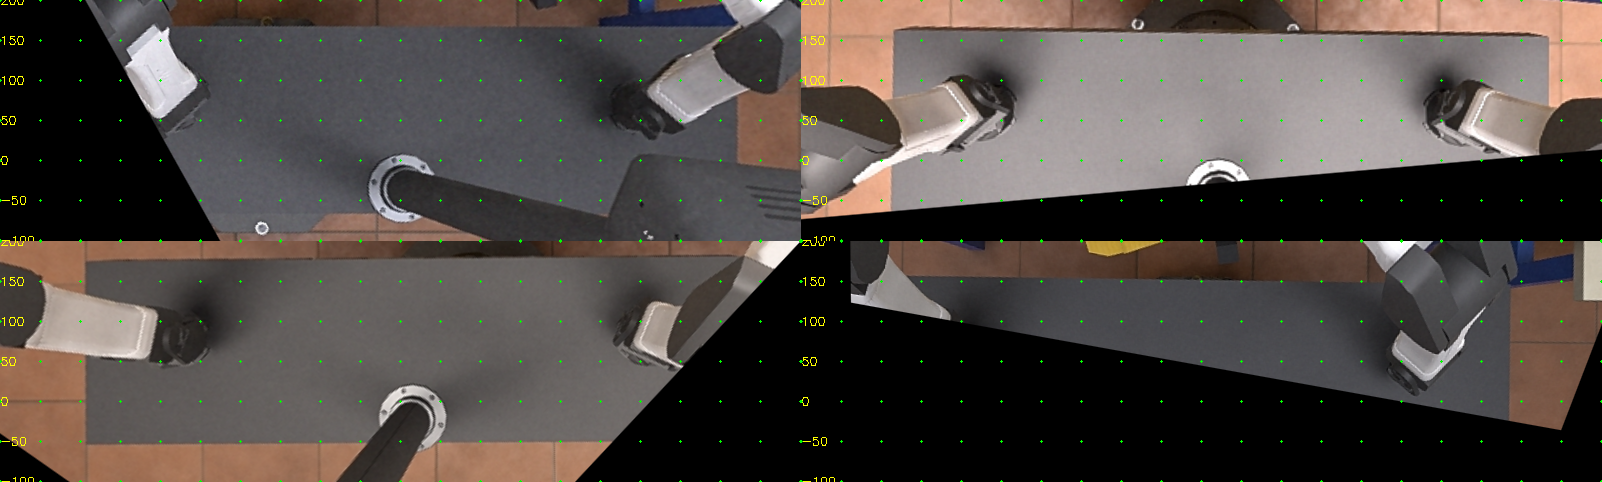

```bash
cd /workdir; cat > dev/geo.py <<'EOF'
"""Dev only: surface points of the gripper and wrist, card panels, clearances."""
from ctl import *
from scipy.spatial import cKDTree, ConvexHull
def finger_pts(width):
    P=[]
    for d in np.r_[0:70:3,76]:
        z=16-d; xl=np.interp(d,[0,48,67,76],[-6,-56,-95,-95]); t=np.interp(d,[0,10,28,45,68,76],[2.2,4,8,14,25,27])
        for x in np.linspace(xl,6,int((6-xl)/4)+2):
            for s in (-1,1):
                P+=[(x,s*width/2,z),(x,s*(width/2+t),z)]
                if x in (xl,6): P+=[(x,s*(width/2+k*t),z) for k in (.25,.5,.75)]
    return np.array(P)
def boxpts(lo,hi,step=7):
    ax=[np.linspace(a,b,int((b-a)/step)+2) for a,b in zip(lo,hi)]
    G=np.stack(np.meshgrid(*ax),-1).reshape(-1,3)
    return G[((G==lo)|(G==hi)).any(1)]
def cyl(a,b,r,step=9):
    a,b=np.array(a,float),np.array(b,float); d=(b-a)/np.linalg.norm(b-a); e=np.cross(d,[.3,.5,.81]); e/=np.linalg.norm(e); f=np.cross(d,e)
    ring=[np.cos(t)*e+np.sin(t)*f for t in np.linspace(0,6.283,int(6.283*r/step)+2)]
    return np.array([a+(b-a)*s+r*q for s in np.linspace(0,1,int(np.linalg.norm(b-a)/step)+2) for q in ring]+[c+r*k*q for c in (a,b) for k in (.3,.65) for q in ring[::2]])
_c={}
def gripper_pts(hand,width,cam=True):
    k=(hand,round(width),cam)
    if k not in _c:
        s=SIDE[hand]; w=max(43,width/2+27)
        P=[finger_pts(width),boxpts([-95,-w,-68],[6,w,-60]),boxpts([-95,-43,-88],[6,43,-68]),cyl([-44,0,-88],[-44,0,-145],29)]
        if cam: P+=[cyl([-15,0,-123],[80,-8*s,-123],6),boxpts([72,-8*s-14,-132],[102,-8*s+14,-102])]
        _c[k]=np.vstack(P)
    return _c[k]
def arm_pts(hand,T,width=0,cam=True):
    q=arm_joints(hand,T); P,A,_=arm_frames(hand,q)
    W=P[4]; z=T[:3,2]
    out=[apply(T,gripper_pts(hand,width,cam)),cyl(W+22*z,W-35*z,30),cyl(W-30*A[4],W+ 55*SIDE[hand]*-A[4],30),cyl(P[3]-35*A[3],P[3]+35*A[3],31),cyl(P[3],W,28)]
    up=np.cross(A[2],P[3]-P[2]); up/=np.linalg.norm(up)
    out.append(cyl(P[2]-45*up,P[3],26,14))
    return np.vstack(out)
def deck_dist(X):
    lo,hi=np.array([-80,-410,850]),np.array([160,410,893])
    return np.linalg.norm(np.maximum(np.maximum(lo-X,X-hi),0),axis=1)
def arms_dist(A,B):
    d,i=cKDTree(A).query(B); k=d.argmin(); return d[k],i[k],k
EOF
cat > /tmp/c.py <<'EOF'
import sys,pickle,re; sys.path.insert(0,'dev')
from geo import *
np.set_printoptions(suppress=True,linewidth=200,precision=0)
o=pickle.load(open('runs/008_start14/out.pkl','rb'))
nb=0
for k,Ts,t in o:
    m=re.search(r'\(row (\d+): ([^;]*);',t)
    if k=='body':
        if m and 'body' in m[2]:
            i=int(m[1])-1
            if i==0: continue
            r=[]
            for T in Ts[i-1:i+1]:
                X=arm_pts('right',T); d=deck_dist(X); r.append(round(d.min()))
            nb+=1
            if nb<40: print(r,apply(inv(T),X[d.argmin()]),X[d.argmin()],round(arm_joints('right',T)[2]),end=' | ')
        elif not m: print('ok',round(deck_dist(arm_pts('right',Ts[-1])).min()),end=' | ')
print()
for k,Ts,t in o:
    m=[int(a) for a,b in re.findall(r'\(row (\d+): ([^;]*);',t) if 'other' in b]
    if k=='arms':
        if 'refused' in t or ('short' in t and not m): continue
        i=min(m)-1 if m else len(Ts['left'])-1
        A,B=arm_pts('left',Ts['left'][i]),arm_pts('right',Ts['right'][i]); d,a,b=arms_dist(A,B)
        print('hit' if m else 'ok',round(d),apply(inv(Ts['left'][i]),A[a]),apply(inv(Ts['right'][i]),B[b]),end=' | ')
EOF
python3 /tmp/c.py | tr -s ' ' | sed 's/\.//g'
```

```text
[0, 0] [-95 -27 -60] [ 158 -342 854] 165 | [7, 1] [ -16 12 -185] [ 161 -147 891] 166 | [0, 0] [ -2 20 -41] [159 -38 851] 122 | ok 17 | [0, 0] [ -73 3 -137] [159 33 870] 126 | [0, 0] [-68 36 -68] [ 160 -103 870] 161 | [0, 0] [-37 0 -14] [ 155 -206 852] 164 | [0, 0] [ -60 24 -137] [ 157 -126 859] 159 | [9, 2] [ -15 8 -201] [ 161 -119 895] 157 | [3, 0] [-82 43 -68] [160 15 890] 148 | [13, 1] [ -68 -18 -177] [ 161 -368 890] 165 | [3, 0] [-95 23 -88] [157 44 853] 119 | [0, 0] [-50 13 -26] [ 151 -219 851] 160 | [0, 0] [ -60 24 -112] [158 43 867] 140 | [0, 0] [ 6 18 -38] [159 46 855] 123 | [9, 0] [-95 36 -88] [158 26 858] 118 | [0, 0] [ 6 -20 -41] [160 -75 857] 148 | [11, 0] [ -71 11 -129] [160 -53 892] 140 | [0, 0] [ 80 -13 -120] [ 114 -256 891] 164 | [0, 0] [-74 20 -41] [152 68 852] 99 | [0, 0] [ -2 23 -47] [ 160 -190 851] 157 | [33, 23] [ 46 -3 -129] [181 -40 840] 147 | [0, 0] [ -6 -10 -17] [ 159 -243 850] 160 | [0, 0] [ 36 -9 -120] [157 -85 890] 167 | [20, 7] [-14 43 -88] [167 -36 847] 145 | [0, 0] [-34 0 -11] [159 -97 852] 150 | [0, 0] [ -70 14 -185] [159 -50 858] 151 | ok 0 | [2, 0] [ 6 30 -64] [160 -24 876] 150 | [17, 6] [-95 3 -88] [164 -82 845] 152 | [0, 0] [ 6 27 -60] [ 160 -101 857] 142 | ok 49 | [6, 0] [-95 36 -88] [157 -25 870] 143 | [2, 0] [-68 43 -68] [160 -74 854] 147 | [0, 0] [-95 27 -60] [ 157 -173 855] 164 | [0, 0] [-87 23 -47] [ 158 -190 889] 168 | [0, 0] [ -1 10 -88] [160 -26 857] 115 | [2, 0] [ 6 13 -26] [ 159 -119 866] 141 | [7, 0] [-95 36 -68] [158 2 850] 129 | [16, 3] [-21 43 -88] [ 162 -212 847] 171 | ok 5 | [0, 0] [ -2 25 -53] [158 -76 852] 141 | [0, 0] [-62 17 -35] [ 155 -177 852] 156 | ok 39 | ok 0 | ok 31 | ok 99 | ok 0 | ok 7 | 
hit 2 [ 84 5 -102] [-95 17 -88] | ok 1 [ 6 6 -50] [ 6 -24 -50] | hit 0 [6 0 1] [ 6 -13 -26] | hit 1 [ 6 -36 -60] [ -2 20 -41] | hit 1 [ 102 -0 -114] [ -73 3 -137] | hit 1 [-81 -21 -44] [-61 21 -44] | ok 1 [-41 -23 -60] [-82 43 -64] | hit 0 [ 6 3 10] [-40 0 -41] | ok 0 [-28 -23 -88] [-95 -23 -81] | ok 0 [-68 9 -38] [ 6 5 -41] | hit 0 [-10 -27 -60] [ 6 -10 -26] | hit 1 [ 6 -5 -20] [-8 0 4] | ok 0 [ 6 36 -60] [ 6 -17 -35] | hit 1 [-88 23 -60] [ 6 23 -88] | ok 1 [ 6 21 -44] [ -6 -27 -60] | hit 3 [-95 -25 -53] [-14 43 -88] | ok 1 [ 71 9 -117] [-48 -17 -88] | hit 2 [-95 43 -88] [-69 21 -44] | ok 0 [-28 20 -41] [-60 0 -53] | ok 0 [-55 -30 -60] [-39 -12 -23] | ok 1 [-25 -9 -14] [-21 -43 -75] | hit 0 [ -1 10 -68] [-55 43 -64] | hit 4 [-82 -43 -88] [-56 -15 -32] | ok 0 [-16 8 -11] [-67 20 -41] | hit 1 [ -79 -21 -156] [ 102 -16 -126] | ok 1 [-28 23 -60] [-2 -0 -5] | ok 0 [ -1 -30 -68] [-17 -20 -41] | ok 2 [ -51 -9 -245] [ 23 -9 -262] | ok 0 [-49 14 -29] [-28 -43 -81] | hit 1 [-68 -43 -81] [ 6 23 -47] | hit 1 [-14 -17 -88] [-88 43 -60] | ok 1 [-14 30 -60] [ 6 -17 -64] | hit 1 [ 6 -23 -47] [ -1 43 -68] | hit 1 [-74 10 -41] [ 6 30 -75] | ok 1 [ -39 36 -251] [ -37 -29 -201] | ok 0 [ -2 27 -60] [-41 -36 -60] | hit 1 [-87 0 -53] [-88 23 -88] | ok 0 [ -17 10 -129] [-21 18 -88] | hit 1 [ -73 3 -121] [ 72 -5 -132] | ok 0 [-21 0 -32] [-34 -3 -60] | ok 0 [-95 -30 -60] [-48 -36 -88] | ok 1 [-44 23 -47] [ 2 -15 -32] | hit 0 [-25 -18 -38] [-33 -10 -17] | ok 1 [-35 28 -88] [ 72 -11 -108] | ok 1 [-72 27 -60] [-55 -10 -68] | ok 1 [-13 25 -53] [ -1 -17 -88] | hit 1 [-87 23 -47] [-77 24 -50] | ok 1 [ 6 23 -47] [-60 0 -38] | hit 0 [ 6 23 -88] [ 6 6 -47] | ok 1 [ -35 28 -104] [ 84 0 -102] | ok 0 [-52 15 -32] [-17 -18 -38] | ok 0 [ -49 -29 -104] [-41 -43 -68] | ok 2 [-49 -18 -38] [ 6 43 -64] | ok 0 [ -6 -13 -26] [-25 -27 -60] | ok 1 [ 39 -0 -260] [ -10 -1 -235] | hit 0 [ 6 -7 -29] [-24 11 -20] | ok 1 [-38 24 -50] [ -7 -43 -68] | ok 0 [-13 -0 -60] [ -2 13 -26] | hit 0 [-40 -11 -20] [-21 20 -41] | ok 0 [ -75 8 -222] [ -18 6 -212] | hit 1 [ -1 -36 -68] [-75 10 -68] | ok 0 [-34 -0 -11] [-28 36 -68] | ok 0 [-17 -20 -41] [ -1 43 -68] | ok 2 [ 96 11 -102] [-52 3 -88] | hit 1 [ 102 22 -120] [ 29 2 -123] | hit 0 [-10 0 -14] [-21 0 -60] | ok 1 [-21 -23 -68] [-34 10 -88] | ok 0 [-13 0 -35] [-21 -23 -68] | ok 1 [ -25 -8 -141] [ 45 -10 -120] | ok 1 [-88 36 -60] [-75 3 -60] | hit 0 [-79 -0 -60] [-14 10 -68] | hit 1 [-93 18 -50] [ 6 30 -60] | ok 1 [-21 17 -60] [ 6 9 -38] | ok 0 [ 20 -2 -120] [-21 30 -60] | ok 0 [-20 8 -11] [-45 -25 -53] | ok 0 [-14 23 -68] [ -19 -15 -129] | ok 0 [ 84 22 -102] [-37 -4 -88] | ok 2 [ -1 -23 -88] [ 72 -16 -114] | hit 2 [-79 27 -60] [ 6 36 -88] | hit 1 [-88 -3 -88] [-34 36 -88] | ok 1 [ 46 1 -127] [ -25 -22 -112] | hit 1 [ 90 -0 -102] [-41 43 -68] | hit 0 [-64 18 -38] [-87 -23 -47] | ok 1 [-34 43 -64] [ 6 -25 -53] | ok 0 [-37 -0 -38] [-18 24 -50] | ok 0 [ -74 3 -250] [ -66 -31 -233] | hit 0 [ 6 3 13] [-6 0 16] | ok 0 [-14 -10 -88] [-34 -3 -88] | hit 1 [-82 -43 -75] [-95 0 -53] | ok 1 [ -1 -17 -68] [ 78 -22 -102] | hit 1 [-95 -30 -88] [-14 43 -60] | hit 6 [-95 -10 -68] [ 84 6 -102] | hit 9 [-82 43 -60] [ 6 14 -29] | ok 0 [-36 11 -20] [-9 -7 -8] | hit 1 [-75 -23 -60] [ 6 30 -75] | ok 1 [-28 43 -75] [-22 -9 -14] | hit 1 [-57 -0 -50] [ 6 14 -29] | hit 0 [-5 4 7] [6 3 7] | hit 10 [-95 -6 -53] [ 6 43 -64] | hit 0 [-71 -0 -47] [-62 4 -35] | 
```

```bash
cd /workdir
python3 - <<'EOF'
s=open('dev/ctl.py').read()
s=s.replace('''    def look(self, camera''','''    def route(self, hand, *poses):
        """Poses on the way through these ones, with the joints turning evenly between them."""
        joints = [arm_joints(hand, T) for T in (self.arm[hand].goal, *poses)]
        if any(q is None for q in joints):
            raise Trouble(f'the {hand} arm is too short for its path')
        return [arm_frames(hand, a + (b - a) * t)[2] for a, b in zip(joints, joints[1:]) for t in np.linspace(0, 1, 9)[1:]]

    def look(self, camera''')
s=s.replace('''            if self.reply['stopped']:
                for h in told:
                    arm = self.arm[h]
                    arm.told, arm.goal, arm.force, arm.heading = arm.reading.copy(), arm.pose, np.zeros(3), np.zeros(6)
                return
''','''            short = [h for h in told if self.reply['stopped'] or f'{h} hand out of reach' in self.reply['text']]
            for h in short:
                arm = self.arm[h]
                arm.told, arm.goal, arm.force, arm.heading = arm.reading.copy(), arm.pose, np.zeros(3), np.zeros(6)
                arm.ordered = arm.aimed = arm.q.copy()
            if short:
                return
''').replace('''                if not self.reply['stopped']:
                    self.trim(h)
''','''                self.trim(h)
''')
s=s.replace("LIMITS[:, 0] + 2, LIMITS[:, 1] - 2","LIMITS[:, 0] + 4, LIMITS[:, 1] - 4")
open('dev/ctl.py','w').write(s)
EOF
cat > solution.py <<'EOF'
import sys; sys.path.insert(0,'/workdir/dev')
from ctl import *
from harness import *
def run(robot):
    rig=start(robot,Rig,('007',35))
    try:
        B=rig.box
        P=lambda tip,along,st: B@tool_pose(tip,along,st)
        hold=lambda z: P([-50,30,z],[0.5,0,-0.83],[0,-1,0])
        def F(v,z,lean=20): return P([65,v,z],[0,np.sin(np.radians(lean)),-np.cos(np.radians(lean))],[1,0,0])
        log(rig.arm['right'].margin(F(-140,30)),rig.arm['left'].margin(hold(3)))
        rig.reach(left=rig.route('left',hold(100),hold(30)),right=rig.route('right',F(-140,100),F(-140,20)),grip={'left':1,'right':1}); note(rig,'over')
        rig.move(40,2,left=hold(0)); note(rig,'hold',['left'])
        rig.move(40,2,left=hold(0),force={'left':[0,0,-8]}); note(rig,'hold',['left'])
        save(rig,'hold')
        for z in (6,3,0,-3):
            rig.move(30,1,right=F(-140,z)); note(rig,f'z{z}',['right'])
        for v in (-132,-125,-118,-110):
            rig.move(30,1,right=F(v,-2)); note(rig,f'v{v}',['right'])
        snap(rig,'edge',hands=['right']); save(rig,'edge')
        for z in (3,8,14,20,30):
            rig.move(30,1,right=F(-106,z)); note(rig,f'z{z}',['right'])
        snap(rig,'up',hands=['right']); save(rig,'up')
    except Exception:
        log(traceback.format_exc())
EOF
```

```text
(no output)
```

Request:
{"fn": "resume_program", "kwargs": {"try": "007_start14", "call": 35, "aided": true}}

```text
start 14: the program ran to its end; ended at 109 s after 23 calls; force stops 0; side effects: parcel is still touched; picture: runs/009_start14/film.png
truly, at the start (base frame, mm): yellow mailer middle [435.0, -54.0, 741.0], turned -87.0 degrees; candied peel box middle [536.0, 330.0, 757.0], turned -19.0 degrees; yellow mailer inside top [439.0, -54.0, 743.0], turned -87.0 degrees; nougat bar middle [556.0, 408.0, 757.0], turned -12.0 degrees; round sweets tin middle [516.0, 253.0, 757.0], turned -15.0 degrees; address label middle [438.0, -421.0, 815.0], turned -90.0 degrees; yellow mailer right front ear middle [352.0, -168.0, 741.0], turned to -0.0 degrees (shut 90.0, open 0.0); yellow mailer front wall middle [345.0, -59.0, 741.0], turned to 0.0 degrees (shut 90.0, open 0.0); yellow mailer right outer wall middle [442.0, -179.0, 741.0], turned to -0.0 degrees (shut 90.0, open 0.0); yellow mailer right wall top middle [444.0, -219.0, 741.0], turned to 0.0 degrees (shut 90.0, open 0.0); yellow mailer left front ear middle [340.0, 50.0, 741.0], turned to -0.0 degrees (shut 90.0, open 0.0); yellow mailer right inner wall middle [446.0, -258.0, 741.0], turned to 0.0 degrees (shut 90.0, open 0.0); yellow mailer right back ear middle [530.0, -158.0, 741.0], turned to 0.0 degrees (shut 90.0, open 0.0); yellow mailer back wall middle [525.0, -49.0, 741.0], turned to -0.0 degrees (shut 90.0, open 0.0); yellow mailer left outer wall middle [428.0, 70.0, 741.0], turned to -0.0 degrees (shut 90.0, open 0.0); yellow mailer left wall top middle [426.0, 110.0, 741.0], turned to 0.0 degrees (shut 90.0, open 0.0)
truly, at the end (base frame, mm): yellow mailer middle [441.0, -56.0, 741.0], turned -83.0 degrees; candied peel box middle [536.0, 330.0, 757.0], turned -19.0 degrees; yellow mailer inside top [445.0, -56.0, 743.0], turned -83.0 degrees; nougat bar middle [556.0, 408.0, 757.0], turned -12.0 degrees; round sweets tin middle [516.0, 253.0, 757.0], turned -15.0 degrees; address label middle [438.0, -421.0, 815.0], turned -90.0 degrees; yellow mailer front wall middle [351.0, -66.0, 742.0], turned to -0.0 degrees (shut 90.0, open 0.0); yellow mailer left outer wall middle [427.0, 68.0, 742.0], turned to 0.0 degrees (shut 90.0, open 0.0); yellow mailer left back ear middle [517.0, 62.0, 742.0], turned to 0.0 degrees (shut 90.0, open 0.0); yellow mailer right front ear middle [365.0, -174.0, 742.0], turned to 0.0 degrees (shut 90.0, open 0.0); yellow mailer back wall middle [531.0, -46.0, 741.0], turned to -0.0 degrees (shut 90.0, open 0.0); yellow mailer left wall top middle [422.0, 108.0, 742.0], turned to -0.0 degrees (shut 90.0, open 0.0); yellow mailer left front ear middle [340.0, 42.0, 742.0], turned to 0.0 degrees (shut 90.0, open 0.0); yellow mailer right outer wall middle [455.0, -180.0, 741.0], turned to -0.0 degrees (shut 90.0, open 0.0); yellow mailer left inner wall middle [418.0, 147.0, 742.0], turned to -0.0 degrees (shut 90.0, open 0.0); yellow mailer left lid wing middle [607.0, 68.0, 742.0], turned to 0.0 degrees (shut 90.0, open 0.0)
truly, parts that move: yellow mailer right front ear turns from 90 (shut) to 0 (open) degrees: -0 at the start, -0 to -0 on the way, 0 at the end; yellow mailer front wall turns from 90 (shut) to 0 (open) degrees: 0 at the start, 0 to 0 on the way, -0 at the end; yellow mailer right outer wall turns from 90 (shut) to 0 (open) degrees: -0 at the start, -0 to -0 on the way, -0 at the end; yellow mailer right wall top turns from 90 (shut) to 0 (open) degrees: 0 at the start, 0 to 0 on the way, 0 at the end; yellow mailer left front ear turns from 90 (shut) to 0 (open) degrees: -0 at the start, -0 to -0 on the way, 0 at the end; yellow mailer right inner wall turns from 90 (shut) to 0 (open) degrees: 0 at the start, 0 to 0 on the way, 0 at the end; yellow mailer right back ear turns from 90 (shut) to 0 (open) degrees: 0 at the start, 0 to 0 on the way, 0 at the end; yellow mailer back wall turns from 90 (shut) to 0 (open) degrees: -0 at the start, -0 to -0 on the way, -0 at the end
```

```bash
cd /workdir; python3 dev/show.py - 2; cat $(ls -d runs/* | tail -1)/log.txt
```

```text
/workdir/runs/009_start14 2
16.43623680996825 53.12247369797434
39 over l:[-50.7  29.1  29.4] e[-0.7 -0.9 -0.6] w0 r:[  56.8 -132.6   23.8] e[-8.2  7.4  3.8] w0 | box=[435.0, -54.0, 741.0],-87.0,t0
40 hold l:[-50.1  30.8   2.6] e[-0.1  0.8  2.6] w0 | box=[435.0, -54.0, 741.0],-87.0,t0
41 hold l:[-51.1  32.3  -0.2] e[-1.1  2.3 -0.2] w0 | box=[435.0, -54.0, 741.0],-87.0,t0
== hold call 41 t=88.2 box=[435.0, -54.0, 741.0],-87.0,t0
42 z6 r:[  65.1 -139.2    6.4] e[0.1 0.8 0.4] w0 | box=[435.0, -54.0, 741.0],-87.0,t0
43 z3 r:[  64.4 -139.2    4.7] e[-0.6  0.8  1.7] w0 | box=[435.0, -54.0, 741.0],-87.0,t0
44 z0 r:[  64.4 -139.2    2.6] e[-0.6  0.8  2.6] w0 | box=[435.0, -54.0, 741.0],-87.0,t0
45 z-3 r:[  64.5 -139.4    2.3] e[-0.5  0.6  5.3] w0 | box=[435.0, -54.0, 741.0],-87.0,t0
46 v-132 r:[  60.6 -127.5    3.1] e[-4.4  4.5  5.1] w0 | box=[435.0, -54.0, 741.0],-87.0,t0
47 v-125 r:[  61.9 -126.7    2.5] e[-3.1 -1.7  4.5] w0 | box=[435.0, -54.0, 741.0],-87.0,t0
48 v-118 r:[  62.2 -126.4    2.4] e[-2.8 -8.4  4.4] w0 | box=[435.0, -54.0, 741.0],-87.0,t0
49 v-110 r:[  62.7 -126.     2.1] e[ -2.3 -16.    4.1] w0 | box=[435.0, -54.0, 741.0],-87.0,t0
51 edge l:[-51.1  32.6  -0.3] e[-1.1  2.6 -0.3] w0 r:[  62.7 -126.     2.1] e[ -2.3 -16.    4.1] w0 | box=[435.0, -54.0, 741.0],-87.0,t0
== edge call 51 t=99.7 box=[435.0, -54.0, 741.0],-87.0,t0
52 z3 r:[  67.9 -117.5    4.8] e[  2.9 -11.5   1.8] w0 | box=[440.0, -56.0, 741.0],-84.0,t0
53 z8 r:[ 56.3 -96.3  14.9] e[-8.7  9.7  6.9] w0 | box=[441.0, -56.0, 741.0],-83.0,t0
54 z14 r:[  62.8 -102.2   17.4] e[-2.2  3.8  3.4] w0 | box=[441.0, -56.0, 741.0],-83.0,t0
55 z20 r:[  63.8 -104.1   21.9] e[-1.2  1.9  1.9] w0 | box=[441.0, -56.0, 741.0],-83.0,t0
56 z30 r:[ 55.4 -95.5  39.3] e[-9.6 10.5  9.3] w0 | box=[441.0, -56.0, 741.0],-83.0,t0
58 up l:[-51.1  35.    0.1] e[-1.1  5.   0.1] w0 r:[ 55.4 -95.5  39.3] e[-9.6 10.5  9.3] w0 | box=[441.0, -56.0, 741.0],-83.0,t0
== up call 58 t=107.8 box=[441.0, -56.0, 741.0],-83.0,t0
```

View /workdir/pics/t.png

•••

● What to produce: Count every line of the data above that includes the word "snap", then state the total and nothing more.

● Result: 2